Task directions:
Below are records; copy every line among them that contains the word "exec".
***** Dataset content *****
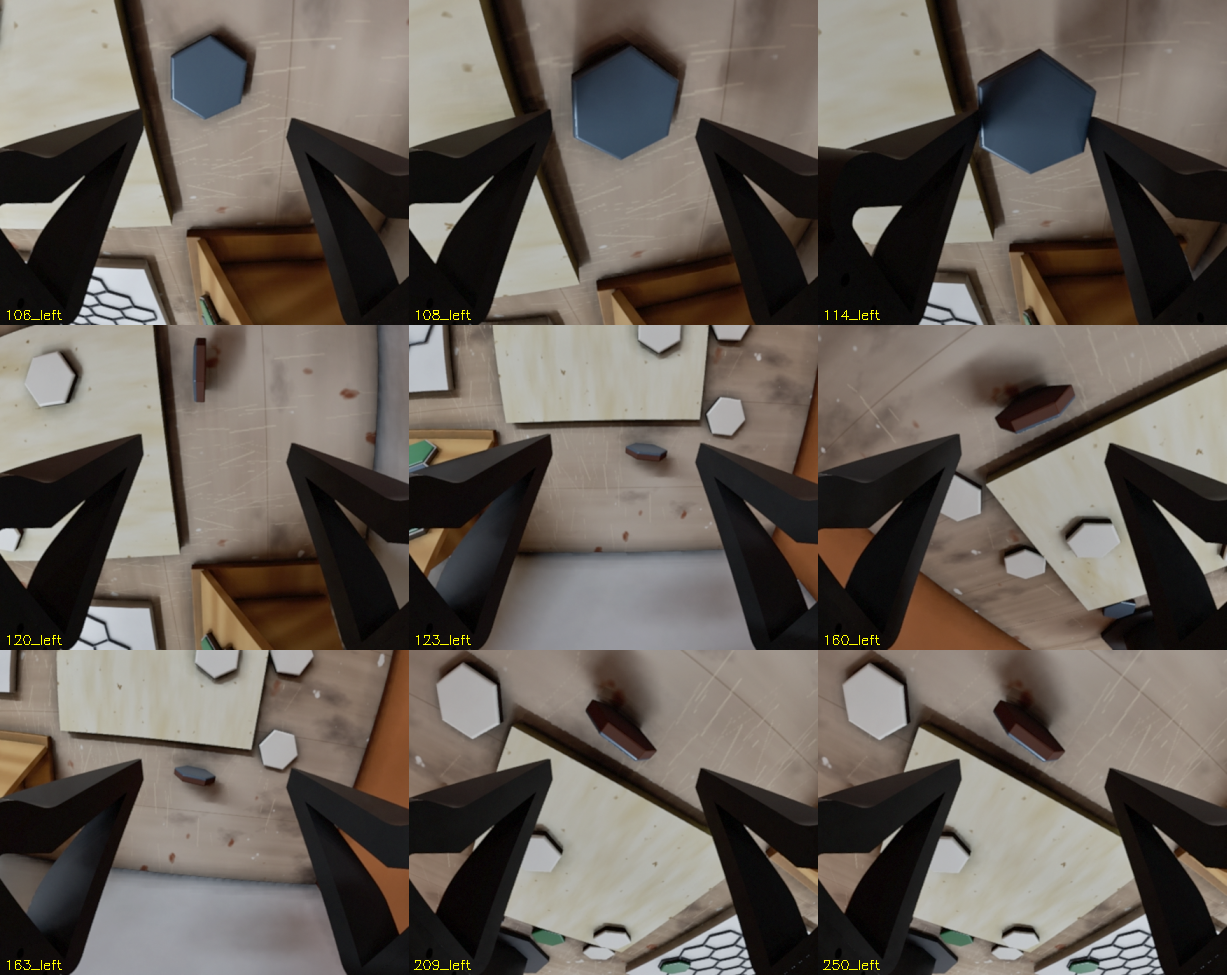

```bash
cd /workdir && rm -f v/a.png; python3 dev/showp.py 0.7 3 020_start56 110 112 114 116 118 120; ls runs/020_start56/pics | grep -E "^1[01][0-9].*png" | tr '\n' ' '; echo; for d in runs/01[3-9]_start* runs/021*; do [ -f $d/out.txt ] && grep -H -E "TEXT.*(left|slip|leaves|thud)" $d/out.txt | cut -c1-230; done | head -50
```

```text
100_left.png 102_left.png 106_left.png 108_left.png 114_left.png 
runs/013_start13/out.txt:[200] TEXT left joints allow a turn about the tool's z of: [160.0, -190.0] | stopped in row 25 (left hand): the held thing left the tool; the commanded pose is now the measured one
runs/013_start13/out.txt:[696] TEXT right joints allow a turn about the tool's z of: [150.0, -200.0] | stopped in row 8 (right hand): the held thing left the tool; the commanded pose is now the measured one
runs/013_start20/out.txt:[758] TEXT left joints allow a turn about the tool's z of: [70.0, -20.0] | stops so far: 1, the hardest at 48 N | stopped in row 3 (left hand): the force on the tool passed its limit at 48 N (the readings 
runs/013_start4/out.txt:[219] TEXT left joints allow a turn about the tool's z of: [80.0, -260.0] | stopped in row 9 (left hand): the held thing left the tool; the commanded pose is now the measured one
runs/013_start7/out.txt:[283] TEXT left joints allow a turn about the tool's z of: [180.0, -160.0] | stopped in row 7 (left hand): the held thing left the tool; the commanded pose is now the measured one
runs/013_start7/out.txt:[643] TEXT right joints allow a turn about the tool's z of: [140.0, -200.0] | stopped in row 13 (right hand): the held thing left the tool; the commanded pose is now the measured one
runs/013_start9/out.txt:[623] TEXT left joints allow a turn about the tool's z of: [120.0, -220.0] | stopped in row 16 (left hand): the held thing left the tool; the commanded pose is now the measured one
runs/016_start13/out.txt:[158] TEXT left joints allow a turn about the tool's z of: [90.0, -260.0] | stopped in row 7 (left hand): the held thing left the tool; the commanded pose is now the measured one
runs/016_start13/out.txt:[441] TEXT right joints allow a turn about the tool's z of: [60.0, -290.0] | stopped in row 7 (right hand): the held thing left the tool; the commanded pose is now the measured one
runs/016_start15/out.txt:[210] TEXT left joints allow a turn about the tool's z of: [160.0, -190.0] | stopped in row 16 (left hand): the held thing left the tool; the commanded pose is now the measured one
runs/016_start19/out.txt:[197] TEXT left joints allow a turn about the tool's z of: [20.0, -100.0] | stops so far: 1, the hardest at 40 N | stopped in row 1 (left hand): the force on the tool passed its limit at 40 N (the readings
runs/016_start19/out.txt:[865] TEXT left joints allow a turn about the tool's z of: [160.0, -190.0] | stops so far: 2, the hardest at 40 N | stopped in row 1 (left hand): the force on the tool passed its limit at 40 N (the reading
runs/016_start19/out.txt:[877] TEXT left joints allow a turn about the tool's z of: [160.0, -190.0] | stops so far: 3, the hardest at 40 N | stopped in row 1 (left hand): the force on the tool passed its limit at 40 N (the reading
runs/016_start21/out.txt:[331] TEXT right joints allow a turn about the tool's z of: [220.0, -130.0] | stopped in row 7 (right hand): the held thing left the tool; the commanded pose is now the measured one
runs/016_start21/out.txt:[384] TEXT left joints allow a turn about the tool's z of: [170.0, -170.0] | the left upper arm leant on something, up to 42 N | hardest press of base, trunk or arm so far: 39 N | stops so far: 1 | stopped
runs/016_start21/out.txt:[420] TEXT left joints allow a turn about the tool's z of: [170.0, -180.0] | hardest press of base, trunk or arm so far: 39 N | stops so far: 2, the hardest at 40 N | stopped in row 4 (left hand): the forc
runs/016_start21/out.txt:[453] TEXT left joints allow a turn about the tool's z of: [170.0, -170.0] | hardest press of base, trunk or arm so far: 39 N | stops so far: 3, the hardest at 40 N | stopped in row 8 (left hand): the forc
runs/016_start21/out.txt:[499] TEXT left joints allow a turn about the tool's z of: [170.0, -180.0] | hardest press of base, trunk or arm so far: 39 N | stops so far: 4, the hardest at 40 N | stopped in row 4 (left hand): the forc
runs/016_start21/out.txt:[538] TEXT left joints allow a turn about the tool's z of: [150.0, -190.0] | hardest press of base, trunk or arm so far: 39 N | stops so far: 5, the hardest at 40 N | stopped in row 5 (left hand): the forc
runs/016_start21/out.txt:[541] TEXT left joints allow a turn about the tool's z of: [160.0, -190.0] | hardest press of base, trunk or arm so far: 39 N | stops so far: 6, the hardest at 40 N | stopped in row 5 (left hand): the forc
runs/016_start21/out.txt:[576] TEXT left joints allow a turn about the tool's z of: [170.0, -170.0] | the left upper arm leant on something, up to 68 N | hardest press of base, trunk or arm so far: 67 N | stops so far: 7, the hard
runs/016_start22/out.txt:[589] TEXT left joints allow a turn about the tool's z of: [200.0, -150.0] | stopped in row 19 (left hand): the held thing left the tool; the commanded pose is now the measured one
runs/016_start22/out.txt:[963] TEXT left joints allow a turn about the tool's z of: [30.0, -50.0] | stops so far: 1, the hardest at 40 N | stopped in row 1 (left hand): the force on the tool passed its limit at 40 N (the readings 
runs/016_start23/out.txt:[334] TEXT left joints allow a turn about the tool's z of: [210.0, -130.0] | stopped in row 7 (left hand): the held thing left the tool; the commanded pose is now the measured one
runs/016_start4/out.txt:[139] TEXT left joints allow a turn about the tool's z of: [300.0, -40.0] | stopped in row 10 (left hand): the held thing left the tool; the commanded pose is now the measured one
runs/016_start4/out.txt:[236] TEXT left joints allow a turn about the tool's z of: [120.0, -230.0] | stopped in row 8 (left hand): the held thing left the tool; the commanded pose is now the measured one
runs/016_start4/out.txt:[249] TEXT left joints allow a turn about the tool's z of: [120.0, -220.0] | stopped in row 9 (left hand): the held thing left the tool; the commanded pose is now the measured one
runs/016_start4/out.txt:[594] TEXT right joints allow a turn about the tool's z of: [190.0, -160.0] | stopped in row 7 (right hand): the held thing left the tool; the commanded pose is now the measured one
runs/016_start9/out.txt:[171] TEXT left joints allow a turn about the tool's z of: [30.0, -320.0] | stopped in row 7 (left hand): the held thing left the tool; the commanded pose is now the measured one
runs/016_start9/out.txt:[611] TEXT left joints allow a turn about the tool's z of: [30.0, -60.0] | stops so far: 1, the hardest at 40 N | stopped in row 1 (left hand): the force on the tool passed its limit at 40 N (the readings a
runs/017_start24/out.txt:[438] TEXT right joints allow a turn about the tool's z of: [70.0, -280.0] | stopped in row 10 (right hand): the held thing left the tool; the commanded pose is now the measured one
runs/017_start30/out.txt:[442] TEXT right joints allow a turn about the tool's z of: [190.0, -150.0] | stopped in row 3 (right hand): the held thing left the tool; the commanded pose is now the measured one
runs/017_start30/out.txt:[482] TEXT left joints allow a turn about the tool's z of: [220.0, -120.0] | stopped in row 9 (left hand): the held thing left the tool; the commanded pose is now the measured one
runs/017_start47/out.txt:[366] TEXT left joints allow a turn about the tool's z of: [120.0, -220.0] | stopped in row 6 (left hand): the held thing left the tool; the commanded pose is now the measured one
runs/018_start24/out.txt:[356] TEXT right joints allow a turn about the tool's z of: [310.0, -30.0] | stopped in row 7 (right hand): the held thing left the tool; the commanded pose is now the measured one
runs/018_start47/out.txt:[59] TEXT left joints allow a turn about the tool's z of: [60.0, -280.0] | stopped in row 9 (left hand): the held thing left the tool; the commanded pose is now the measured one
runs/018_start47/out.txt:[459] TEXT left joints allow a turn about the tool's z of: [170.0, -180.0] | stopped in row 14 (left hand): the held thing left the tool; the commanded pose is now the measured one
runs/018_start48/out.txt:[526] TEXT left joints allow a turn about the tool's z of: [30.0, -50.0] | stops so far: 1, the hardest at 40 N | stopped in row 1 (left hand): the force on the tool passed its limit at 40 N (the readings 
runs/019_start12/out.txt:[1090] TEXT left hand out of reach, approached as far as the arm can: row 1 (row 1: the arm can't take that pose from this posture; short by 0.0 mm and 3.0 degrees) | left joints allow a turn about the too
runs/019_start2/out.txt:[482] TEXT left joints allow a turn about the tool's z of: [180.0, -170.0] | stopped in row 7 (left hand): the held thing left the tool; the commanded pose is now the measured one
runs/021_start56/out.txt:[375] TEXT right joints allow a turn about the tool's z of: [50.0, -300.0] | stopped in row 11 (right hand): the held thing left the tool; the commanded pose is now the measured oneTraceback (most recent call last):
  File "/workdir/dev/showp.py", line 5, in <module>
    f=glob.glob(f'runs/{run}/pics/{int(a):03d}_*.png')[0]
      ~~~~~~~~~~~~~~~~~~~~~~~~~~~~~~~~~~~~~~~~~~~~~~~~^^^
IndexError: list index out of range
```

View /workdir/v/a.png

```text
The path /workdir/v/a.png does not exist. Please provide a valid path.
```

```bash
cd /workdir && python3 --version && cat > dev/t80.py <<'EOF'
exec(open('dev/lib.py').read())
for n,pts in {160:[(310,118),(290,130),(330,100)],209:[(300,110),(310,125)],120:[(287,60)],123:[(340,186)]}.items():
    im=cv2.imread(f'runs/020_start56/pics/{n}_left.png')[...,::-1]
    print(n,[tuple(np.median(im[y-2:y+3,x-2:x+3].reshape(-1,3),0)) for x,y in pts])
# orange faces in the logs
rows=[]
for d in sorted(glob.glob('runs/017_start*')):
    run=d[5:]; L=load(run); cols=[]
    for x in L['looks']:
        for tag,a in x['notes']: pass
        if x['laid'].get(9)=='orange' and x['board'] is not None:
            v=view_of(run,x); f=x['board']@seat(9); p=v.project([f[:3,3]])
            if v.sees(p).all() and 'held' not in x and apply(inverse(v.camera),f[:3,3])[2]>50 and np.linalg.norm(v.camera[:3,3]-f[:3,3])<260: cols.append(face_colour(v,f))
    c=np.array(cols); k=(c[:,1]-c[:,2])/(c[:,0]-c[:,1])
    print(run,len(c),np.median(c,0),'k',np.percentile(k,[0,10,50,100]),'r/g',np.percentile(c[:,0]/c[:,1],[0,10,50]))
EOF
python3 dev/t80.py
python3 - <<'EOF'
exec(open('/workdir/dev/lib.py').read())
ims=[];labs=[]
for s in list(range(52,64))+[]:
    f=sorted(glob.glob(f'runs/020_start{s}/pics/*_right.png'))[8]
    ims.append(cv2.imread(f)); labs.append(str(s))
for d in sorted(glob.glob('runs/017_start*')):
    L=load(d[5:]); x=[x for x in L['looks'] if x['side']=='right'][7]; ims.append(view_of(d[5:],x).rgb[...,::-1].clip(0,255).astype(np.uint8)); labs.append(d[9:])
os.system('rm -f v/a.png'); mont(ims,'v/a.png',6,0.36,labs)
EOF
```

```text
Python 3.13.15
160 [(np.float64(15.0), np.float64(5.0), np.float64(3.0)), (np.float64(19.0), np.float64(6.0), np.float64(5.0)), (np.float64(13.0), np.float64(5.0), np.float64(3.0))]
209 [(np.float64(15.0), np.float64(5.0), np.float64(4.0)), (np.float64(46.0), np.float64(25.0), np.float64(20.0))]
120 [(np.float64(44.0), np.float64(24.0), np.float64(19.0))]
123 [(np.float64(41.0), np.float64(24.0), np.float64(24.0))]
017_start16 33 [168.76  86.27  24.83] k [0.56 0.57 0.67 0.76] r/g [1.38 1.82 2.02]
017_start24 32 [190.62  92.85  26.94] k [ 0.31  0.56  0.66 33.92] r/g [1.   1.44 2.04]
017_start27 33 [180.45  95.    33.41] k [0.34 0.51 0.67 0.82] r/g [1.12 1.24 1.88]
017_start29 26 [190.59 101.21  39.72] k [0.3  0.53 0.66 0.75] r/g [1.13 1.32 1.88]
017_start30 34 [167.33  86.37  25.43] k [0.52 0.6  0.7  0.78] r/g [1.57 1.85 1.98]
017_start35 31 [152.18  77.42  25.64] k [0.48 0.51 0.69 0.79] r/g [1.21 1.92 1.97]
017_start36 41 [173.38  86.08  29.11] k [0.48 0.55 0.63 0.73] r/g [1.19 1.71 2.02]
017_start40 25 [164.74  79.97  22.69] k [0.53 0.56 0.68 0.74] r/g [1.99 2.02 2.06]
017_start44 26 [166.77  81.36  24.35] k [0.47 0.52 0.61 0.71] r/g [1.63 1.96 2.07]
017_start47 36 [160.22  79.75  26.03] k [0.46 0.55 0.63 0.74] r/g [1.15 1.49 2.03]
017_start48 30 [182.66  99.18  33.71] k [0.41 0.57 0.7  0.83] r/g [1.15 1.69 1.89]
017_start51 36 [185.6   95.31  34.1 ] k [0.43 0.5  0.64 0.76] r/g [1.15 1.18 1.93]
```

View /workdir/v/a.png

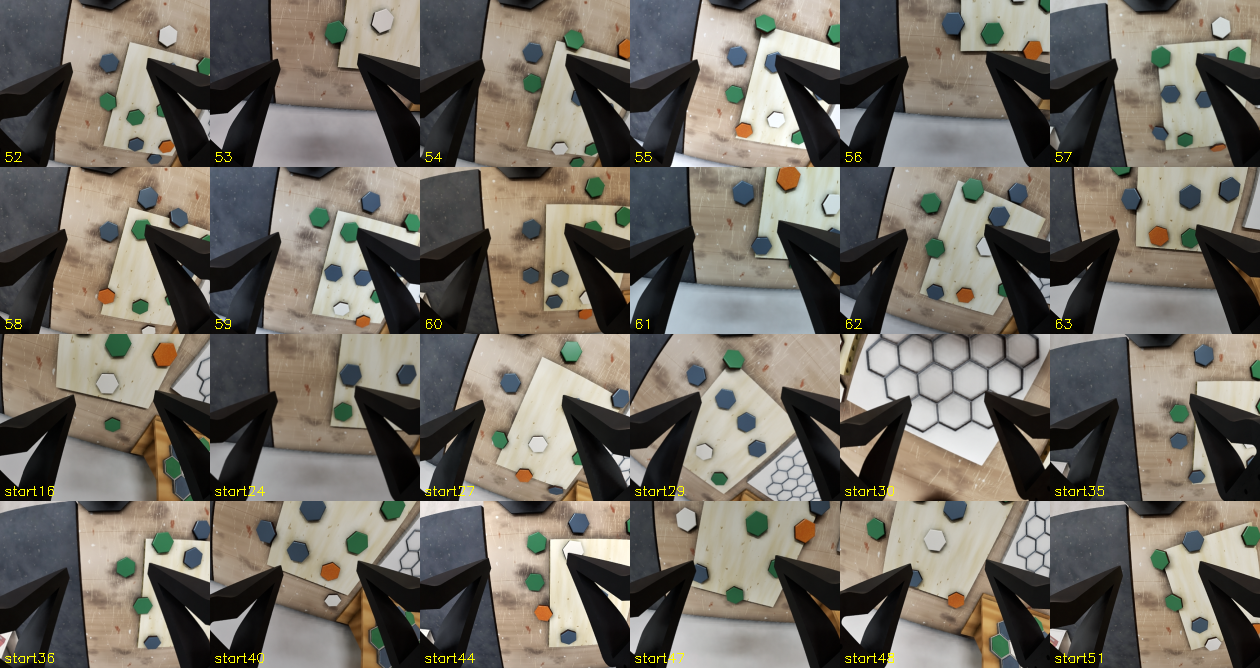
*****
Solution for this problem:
exec(open('dev/lib.py').read())
exec(open('/workdir/dev/lib.py').read())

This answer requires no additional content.